Otter Lake is a municipality in the Outaouais region, northwest of Gatineau, part of the Pontiac Regional County Municipality, Quebec, Canada.

Prior to December 20, 2003 it was known as Leslie-Clapham-et-Huddersfield and had the legal status of a united township municipality.

==Geography==
Population centres within the municipality include: Klukeville, Lauréat, Omer, Otter Lake, and Sandy Creek.

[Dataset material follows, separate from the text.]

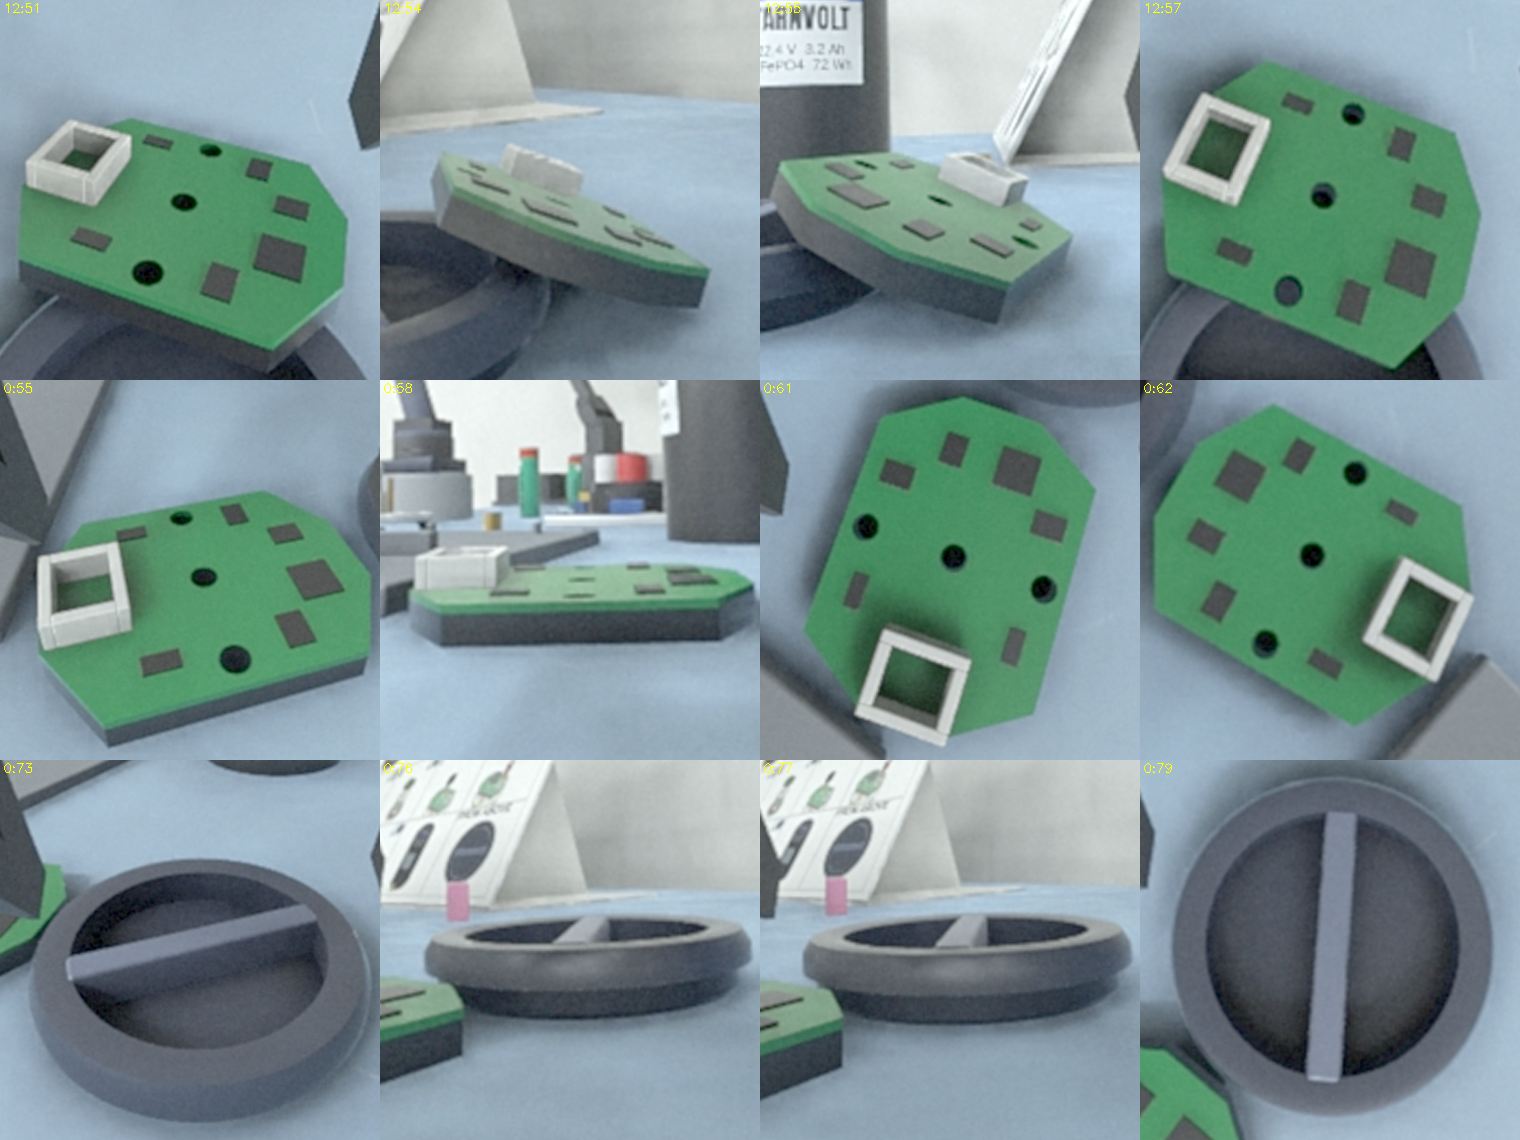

The village of Otter Lake is surrounded by Hughes Lake to the west, Lac de la Ferme (Farm Lake) to the east, McCuaig Lake to the south, and Lac à la Loutre (Otter Lake) to the north.

==History==
In 1793, Huddersfield Township was established, named after its namesake in West Yorkshire, England. In 1866, Leslie Township was established, named after James Leslie (1786-1873), a Canadian senator.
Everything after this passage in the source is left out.